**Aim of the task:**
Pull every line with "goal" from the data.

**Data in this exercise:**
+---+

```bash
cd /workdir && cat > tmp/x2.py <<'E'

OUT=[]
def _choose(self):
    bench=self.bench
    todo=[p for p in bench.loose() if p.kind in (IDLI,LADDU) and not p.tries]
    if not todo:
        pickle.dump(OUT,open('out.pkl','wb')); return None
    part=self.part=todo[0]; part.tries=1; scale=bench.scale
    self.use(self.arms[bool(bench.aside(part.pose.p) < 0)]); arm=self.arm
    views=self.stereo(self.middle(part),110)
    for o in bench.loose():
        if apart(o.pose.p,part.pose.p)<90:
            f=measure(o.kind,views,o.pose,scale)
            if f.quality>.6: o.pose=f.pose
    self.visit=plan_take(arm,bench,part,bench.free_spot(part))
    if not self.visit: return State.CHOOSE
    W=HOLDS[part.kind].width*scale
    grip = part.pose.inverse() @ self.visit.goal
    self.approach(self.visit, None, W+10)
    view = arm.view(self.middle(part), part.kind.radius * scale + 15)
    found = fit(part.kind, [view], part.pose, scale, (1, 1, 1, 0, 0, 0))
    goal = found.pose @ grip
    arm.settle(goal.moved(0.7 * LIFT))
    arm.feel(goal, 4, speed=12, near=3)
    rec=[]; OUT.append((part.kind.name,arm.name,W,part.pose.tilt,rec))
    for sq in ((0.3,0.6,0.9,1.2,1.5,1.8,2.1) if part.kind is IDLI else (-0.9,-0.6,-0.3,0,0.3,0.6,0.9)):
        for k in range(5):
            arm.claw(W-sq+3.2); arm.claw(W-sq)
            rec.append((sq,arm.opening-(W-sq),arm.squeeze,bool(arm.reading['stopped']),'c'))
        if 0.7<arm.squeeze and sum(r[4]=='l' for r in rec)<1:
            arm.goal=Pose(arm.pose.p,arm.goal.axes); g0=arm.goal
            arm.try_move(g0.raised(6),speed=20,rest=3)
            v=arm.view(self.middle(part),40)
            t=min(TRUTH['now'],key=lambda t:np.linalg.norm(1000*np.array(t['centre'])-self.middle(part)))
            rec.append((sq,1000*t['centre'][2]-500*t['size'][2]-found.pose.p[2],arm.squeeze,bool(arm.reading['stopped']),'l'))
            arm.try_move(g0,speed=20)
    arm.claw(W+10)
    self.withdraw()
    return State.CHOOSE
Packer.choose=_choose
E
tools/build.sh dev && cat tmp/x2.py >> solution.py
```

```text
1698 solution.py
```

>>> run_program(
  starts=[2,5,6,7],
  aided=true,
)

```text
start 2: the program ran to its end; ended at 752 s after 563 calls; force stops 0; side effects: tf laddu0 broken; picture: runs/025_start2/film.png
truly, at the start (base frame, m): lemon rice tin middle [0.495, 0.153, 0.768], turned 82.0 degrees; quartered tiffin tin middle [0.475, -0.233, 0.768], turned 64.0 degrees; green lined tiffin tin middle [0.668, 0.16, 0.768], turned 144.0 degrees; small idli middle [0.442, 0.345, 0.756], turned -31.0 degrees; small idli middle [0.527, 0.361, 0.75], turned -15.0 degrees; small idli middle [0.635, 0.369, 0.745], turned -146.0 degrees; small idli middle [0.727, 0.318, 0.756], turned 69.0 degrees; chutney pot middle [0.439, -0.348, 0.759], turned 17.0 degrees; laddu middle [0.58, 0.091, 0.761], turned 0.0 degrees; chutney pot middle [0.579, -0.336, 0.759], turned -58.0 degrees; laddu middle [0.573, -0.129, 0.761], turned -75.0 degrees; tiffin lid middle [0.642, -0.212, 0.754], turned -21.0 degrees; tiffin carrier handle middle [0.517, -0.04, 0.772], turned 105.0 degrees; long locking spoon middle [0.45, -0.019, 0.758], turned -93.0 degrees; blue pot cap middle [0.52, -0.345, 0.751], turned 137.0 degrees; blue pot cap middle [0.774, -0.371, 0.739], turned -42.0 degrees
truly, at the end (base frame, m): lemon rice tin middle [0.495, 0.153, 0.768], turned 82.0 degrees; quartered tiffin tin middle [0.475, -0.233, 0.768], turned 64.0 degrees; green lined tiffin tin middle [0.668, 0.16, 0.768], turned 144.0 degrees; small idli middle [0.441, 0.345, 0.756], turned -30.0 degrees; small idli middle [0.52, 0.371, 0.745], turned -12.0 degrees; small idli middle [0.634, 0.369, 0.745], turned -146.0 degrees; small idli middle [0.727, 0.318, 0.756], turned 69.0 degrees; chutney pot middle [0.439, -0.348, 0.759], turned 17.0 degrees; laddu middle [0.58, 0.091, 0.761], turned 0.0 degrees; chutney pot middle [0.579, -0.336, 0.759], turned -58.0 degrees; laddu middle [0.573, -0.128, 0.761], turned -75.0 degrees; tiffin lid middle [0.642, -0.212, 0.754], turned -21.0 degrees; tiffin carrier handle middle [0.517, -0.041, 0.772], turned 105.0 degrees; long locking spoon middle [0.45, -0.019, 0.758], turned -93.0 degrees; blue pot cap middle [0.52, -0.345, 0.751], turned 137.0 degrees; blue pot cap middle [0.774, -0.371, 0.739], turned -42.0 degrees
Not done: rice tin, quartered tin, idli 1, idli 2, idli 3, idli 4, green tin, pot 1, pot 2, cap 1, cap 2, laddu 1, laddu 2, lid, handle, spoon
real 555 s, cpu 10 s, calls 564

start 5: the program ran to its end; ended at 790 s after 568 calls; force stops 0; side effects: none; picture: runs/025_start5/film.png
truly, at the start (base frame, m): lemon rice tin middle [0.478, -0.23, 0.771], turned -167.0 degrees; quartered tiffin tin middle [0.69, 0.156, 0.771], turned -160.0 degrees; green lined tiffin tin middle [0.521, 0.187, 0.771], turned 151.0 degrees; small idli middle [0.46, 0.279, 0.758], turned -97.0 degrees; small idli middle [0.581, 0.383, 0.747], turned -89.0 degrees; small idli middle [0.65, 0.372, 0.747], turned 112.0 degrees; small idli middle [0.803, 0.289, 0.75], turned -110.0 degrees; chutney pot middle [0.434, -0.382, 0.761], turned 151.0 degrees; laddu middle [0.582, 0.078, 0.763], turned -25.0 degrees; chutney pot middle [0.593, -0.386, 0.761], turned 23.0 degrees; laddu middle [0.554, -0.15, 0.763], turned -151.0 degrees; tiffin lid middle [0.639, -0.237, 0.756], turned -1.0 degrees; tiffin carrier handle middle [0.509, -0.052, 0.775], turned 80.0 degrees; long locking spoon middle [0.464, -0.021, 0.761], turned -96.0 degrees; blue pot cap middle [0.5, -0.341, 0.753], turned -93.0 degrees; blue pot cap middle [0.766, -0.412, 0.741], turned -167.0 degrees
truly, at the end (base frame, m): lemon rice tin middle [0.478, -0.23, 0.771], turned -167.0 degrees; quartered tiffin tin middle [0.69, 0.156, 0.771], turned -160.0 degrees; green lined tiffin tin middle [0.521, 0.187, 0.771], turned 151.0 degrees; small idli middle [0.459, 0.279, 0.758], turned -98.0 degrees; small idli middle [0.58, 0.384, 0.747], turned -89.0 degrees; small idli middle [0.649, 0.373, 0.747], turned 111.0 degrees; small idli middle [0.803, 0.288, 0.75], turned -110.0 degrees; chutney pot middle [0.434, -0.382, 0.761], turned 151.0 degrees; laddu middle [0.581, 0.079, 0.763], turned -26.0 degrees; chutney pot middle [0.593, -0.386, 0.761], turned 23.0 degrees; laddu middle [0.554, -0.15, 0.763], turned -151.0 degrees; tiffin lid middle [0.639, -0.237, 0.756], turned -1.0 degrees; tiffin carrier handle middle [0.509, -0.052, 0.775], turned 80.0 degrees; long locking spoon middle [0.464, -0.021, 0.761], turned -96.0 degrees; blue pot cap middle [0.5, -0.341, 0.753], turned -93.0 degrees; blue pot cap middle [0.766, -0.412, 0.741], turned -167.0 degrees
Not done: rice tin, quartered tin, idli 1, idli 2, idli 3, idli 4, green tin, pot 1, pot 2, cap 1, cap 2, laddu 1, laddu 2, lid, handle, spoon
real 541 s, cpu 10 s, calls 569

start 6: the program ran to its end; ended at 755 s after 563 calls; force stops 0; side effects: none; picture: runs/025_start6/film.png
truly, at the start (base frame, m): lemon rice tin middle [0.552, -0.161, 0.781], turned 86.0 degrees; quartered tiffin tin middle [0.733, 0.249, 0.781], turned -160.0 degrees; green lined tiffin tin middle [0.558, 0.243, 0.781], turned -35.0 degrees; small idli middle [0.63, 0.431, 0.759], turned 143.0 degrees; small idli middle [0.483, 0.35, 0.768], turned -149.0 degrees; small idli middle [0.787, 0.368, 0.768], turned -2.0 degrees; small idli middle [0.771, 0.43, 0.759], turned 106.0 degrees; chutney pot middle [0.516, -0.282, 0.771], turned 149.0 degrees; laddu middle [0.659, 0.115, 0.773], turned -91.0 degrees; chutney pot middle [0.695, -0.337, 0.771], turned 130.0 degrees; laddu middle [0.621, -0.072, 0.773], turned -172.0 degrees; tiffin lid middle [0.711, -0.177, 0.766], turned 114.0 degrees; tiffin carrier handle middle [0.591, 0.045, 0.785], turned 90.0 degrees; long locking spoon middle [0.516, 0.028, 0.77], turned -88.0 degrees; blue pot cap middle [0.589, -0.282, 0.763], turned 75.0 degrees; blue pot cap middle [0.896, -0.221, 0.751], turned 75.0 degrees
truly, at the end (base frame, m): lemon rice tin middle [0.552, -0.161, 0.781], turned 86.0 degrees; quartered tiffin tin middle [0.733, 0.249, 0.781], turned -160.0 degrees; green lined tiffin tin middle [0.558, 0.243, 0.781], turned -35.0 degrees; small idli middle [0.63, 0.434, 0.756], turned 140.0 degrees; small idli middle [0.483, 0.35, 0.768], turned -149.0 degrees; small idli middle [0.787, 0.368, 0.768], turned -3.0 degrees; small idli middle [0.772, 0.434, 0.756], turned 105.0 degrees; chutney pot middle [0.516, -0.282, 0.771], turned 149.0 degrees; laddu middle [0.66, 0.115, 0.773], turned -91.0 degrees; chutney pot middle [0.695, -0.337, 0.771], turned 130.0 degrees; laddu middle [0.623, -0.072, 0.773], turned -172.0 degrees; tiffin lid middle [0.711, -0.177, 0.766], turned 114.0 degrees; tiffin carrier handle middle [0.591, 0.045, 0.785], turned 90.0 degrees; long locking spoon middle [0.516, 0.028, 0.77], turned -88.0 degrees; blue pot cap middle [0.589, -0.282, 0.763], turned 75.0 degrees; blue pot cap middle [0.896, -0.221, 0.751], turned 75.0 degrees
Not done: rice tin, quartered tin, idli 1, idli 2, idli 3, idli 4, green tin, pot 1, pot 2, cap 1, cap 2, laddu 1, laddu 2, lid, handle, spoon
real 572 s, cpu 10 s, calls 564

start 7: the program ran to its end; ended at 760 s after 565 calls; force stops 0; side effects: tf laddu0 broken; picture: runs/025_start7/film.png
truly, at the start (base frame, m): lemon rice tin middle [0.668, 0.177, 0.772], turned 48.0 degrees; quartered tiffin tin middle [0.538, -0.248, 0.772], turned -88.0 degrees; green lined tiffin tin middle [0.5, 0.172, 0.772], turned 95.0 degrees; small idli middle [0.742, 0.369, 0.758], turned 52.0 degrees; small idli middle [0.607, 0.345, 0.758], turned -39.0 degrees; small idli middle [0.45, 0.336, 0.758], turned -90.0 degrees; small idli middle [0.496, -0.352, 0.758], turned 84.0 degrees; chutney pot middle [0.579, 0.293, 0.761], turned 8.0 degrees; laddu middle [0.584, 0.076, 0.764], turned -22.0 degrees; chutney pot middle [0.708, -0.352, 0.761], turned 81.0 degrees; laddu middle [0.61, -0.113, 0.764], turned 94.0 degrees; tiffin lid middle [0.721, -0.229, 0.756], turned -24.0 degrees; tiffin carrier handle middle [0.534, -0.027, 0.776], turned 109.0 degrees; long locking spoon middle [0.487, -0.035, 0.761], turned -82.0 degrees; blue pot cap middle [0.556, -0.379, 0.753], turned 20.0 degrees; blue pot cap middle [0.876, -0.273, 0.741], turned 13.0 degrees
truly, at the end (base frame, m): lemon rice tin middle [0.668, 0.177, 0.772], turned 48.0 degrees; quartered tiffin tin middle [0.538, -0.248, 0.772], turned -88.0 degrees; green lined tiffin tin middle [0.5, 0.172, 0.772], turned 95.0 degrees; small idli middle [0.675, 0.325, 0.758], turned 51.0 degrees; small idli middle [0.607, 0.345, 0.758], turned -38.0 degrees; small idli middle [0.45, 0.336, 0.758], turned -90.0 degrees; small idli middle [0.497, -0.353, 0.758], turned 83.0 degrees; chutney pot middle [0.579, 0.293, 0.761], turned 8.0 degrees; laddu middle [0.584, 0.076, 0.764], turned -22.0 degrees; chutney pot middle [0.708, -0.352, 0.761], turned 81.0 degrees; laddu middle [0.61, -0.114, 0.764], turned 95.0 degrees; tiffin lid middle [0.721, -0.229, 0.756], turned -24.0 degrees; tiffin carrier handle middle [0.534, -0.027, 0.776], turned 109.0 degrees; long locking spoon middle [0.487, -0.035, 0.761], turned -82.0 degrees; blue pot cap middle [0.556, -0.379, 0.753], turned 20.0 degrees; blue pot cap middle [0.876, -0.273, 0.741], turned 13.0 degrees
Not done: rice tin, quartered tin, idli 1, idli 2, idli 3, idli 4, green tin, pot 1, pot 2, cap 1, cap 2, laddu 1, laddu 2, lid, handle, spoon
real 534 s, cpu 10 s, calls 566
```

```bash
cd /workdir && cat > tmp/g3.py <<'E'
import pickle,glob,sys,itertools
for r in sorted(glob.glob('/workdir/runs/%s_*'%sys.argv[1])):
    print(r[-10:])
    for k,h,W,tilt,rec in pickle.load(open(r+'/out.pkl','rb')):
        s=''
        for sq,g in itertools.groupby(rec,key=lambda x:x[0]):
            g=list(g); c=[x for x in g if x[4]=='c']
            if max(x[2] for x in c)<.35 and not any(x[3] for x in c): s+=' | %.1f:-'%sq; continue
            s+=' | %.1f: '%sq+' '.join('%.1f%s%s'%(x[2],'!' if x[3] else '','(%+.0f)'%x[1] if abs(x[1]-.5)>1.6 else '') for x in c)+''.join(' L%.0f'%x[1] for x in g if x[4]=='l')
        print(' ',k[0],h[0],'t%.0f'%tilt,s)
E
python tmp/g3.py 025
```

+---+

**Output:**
    grip = part.pose.inverse() @ self.visit.goal
    goal = found.pose @ grip
    arm.settle(goal.moved(0.7 * LIFT))
    arm.feel(goal, 4, speed=12, near=3)
            arm.goal=Pose(arm.pose.p,arm.goal.axes); g0=arm.goal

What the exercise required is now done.